Thursday, December 8, 2011

The Next Best Mate

The so-called "Sultan's Dowry Problem" (a.k.a "Beauty Pageant Problem", "Secretary Problem" etc.) is sometimes used as a model for searching a mate. It is a nice model for decision-making under a certain type of uncertainty.

According to the wikipedia entry:
The basic form of the problem is the following. Imagine an administrator willing to hire the best secretary out of N rankable applicants for a position. The applicants are interviewed one-by-one in random order. A decision about each particular applicant is to be taken immediately after the interview. Once rejected, an applicant cannot be recalled. During the interview, the administrator can rank the applicant among all applicants interviewed so far, but is unaware of the quality of yet unseen applicants.
There is an elegant solution to the problem, when the objective of the game is to maximize the probability that the candidate chosen has the highest quality. We assume quality can be reduced to a simple number. The so called "1/e" or "37%" solution to this problem involves letting the first 37% of the candidates pass, remembering the quality Q of the best candidate from this set. Thereafter, the first candidate whose quality exceeds Q is chosen.

Todd argues that the way humans search for their mates is very different from this optimal solution. He points out that the 37% rule finds the best solution more often than any other algorithm, 37% of the time. However, what happens during the 63% of the times is not very flattering:
For instance, if applied to a set of 100 dowries ranging from 1 to 100, the 37% rule returns an average value of about 82, that is, the mean of all dowries chosen by this rule. Only 67% of the individuals selected by this rule lie in the top 10% of the population, while 8% fall in the bottom 25%. And it takes the 37% rule an average of 74 tests of potential mates that is, double the 37 that must be checked before selection can begin before a mate is chosen.
This probably explains why normal people do not apply this strategy. It turns out that normal people tend to use a much smaller "screening" period. It turns out that the length of the screening period is dependent on your appetite for risk.

If you are fixated on maximizing the probablity of ending up with the best candidate, then the 37% rule works fine. But if you are a risk minimizer - if you would rather protect your downside - while accepting anybody in the top 10% for example, the optimal screening period is much shorter - closer to 10%.

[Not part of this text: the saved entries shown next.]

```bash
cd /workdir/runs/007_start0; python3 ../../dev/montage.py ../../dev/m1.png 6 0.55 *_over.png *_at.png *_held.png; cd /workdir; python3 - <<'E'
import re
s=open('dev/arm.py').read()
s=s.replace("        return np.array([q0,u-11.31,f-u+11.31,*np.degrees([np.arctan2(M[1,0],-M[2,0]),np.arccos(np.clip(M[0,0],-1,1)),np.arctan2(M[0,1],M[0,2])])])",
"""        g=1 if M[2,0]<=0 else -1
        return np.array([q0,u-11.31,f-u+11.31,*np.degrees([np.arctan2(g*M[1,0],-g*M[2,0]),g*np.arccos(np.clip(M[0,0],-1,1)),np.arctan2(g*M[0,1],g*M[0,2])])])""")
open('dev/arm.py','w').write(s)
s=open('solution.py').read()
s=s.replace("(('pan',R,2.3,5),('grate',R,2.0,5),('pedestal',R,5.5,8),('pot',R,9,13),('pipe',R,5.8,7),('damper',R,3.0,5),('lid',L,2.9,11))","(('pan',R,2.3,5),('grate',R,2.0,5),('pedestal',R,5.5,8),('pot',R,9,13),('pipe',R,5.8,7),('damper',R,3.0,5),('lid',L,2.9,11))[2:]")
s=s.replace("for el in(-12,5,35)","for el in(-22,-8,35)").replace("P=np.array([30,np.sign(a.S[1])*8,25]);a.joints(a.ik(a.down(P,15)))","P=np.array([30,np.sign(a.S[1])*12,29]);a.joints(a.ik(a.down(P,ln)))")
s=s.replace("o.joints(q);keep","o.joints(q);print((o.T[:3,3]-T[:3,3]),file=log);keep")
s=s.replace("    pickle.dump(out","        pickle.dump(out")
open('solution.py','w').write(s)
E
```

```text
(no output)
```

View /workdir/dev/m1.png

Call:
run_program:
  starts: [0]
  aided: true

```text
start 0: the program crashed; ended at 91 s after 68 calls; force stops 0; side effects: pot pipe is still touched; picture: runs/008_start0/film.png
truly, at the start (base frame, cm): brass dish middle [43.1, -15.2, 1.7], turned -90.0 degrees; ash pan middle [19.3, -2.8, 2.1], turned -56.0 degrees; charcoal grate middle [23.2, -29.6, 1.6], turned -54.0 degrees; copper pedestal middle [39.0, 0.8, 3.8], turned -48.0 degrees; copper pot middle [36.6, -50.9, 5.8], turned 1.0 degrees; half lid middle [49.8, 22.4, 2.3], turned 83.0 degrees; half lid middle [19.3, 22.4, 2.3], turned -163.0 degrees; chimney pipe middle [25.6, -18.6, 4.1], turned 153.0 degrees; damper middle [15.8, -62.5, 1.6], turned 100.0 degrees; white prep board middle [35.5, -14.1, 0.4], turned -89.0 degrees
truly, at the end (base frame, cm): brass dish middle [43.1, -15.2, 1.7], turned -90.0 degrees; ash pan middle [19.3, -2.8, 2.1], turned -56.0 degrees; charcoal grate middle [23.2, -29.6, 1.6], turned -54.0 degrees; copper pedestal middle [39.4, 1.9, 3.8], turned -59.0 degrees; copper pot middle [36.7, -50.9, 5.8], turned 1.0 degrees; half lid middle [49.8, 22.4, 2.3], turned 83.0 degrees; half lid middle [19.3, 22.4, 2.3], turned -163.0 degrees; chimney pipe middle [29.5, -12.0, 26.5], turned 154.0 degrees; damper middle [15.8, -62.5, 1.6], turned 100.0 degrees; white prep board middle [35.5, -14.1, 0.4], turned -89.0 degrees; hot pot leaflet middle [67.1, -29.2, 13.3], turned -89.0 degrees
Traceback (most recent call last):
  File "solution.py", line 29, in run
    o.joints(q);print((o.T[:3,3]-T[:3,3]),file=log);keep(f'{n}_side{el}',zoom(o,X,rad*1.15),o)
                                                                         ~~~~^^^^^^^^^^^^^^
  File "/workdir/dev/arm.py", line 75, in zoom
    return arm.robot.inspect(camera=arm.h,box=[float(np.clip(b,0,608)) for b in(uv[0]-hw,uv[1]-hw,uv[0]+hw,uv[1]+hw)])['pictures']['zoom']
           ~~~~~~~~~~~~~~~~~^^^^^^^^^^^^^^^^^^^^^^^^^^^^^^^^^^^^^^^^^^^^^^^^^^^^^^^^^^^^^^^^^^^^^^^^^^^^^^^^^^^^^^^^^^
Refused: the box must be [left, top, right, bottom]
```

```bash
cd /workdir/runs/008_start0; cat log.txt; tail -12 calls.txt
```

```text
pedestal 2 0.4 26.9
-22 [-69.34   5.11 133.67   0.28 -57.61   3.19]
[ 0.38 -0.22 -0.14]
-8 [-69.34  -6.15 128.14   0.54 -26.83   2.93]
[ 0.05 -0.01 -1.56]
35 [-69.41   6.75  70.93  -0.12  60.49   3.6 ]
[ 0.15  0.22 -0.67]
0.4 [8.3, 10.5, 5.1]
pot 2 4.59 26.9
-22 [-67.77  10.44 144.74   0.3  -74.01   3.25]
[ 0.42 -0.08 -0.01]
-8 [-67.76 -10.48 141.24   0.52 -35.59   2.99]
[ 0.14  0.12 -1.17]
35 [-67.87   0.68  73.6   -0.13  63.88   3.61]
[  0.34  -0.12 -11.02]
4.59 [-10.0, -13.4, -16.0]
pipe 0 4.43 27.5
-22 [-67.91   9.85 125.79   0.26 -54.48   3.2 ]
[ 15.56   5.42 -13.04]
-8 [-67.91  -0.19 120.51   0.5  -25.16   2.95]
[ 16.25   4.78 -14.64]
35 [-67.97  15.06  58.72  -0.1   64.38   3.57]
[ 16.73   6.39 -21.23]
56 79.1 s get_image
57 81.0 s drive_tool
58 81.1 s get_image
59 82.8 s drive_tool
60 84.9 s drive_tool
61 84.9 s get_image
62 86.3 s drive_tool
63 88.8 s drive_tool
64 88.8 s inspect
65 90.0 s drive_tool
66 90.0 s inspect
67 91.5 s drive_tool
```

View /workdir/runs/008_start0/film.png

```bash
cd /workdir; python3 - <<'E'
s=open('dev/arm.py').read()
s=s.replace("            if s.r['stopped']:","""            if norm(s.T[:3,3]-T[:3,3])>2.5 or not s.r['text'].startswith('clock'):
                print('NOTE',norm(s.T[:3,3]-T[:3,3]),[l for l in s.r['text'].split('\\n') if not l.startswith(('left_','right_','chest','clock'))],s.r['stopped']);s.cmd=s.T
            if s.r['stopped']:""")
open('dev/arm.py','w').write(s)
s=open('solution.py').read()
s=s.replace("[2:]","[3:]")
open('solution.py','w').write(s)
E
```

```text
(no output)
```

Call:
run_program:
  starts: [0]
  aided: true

I first heard about this problem more than a decade ago, and have been fascinated by it ever since. I used this problem to create a programming assignment in the class I am currently teaching.

Friday, December 2, 2011

Text in Inkscape

Inkscape is a fantastic program for creating vector graphics. It is free, platform independent, refreshingly clean and efficient once your master some keystroke shortcuts, and amazingly powerful in terms of the things it can do for you.

It does have a few pesky features though, particularly with "text". For example there is no intrinsic way of creating subscripts or superscripts, and sometimes Greek symbols just do not render properly.

This post explains my workarounds.

1. Subscripts and Superscripts: While there is no natural way of getting these, you can always select some text, and then press Alt + arrow-key (up, down, left, or right arrows) to move the selection in that particular direction. Here is a screenshot of how that works.


2. Greek Symbols: You can try to select the Symbol font from the font dialog box, but very often, it won't get you anywhere. A handy but inconvenient workaround is to use Unicode. If you know the Unicode Standard (pdf), then you can directly enter the code of the particular character. For example, the symbol for "beta" is 03B2.
To enter this in Inkscape, first open a text dialog box as usual. Then press Ctrl + U. The status bar at the bottom of the screen prompts you to enter the code. You type 03B2 (or 03b2), and you will see it echoes the symbol "beta". You press enter, and the symbol is inserted near the text cursor.

3. LaTeX Support: Inkscape supports LaTeX expressions by default. I did not know this until recently, but you can go to Extensions > Render > LaTeX formula... (in some cases it may be under Effects > instead of Extensions >).

It opens up a dialog box, in which you can enter your formula. Inkscape calls LaTeX and con­verts the DVI out­put to SVG, and em­beds it in the document. Since it is a scalable equation (or any other LaTeX object), you can now interact with it natively in Inkscape.